Unser internationales Konsortium hat sich diesem Rätsel gewidmet und dabei Arabidopsis thaliana, ein in Laboren häufig untersuchtes Beikraut und eine Verwandte des Kohls, verwendet. Unsere Ergebnisse wurden gerade in der Zeitschrift Science veröffentlicht. Bei Arabidopsis wurde bereits in den 1990er Jahren festgestellt, dass zwei Mutationen, also genetische Auffälligkeiten, ausreichen, um Blüten in kleine Kohlköpfe zu verwandeln! Dies ließ vermuten, dass die Anzahl essenzieller Mutationen, die notwendig sind, um die Struktur einer ursprünglichen Pflanze in essbaren Blumenkohl zu verwandeln, möglicherweise relativ begrenzt ist.

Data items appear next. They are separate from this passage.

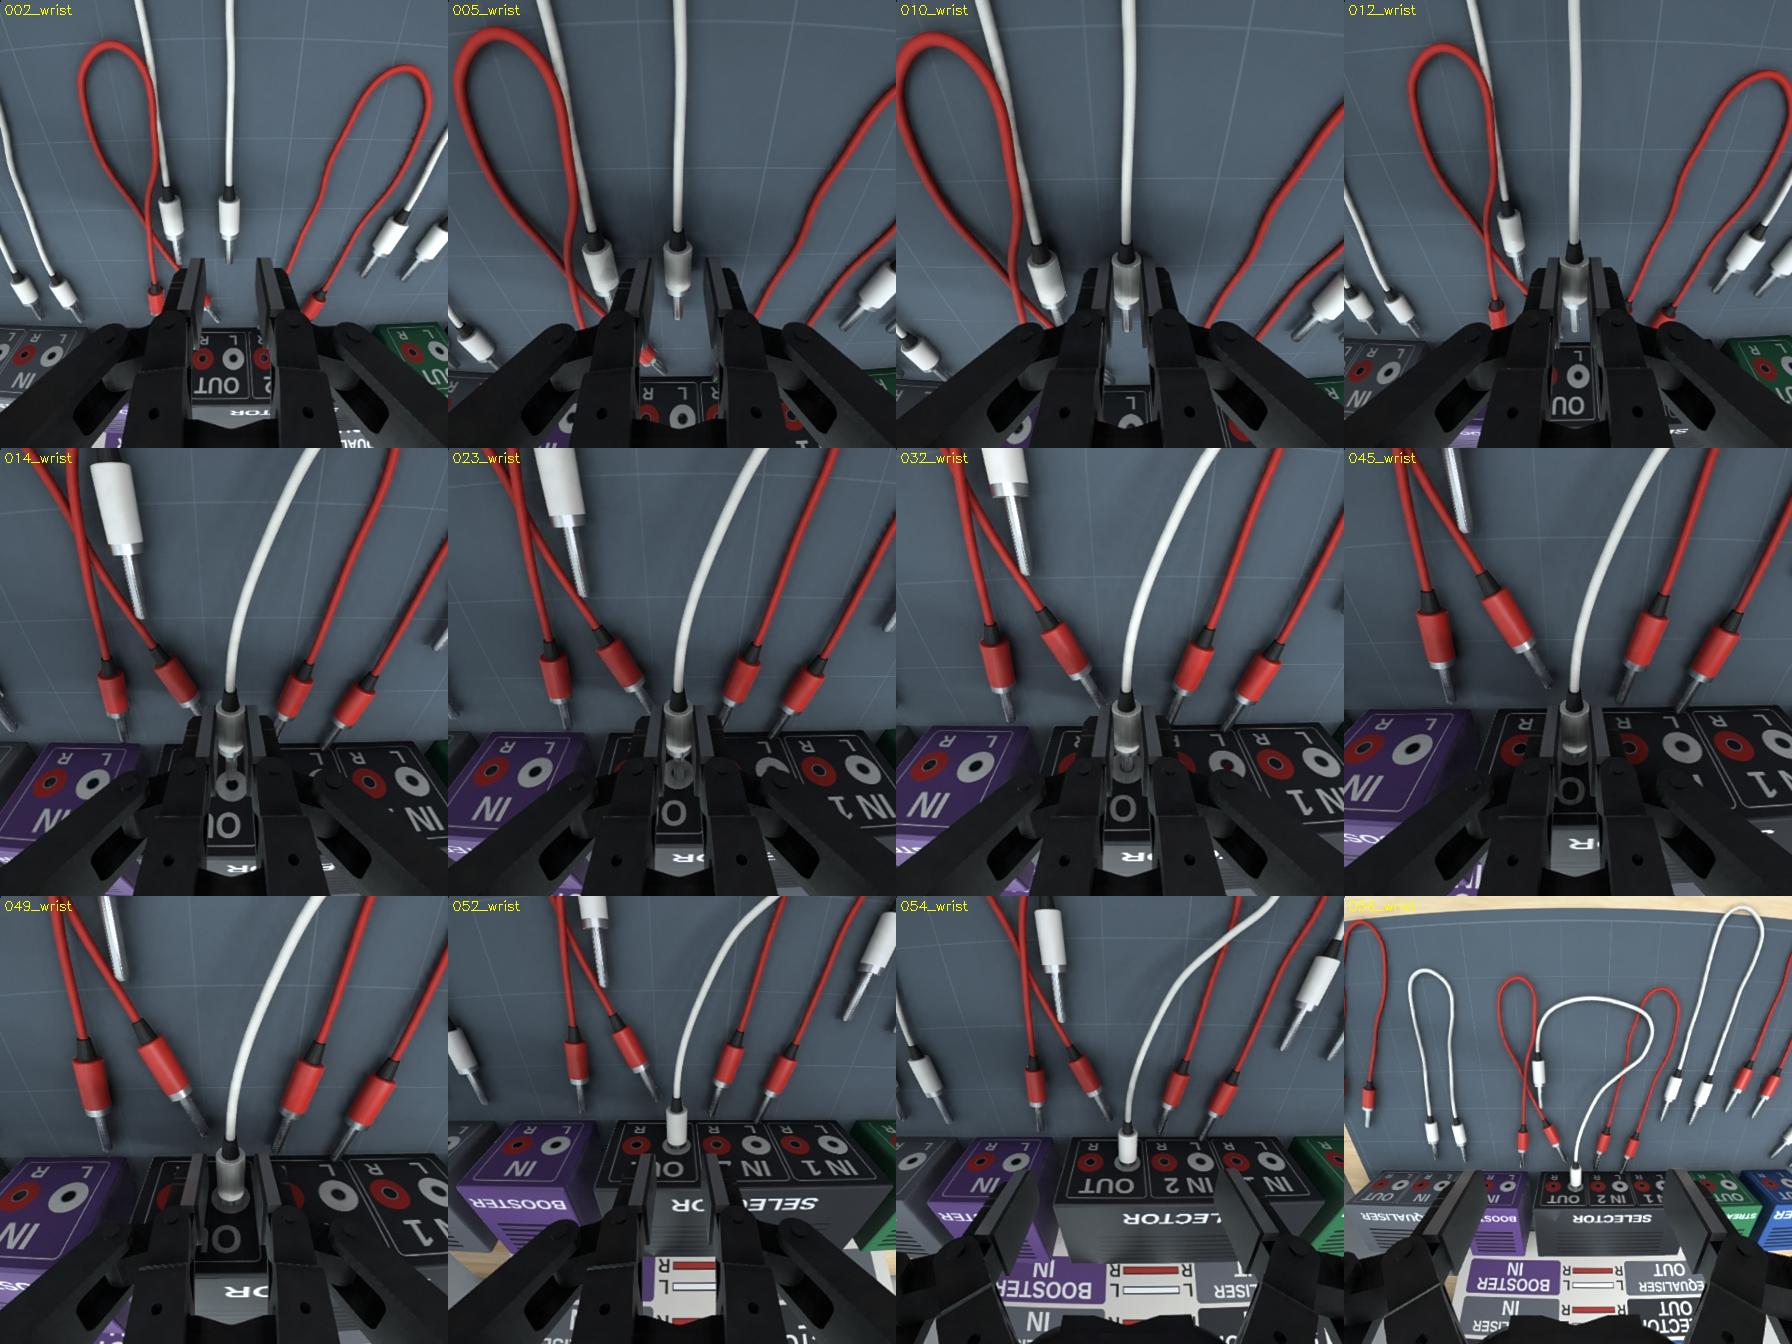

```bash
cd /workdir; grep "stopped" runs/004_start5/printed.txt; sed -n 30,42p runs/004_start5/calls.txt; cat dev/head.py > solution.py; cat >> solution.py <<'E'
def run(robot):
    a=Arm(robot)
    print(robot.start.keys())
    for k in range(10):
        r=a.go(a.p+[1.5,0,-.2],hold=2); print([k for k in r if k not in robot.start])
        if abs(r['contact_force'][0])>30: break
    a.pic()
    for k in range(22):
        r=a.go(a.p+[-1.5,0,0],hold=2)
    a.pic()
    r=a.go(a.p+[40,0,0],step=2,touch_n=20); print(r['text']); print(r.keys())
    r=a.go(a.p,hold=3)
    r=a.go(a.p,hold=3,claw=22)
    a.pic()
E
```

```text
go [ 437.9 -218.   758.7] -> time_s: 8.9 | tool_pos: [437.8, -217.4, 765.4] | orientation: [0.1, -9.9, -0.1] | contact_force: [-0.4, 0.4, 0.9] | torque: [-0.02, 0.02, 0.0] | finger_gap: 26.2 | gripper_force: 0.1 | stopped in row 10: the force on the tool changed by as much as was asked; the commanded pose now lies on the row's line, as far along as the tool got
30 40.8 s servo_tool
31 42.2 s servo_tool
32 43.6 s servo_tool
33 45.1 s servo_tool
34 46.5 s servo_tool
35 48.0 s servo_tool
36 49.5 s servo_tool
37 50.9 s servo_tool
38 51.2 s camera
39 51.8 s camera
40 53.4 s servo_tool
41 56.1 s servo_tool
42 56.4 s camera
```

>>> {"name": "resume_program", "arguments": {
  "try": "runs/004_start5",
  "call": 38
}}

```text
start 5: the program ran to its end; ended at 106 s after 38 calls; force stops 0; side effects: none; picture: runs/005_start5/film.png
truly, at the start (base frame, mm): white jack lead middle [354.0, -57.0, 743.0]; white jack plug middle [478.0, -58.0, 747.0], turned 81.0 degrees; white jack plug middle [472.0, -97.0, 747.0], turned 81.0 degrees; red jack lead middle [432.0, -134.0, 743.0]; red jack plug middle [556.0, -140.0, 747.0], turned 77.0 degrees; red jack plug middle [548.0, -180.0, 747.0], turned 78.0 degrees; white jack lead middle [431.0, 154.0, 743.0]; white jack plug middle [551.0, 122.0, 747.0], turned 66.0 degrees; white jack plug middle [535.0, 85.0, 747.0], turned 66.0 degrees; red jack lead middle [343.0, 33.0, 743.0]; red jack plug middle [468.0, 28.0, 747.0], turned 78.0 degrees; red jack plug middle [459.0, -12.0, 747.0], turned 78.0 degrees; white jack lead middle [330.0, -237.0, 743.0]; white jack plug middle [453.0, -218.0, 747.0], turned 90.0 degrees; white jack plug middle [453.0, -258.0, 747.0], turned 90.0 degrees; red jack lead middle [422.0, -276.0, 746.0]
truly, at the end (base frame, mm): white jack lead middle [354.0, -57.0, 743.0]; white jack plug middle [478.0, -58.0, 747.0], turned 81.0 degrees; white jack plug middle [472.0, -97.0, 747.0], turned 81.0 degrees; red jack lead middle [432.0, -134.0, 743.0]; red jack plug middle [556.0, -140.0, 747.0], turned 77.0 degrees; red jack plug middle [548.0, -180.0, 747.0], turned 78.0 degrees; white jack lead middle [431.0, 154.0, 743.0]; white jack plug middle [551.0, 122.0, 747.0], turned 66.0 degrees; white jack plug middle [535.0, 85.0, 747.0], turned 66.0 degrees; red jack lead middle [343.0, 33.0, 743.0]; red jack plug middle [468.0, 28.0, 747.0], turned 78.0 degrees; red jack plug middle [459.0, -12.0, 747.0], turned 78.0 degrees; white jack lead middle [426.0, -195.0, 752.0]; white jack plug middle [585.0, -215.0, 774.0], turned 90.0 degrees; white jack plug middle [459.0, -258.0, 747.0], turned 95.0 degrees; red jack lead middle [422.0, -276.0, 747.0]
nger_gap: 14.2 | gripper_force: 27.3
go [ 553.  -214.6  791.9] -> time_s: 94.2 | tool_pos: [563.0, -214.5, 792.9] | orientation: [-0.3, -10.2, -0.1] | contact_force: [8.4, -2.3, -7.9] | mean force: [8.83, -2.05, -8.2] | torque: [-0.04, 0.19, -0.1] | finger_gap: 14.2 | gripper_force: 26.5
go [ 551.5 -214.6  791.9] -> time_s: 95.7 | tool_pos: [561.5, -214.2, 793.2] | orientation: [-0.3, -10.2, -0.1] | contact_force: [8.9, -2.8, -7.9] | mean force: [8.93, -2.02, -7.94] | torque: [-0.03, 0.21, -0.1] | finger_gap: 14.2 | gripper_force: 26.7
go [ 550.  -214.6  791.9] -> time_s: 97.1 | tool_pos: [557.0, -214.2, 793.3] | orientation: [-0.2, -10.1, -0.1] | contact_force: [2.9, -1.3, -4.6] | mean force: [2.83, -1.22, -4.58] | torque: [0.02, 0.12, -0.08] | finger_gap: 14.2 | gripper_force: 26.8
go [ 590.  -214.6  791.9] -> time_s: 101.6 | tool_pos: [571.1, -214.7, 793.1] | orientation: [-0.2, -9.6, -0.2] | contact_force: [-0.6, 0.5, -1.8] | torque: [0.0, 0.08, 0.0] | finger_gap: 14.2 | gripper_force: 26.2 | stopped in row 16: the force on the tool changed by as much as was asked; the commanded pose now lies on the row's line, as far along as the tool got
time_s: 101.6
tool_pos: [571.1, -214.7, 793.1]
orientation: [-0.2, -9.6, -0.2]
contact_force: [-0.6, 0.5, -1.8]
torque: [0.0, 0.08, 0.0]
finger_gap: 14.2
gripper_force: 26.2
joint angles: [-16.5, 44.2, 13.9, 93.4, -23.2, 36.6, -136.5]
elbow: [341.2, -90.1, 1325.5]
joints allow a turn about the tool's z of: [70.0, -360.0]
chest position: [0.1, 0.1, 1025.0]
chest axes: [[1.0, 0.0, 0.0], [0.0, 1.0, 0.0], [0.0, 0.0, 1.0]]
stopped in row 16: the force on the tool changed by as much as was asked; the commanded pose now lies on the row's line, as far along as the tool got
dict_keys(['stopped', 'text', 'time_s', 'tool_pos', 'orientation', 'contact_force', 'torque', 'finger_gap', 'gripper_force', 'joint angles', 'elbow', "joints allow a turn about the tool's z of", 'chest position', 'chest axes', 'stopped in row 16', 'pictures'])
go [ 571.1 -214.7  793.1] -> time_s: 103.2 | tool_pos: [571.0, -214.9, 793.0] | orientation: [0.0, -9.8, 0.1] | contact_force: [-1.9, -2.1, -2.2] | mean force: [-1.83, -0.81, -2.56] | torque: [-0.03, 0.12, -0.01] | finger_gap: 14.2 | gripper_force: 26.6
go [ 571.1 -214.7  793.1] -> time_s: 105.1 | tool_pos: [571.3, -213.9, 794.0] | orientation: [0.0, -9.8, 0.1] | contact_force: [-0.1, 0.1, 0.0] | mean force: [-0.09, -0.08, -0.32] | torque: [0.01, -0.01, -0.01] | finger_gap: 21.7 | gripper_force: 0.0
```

Arabidopsis thaliana und ihre Blumenkohl-Variante rechts.
M. LeMasson, bereitgestellt von den Autoren

Wie können zwei Mutationen eine so spektakuläre Formveränderung bewirken? Um dies zu verstehen, muss man sich ansehen, wie Pflanzen wachsen.


Der obere Teil einer Pflanze entsteht aus dem Wachstum einer Knospe, die im Samen enthalten ist und einen Stängel sowie neue Knospen entlang dieses Stängels hervorbringt. Diese Knospen wiederum können weitere Stängel und neue Knospen hervorbringen, und so weiter. Diese Knospen können entweder sofort wachsen oder inaktiv bleiben. Wenn sie wachsen, können sie entweder blatttragende Stängel oder Blüten bilden.

Dies hängt vom Ergebnis eines Duells in jeder neuen Knospe ab, das zwischen "Stängelgenen" und "Blütengenen" ausgetragen wird, die darum kämpfen, der Knospe eine Identität zu verleihen. Dieses Duell beinhaltet ein Netzwerk von Allianzen und Wechselwirkungen, das schwer zu entschlüsseln ist.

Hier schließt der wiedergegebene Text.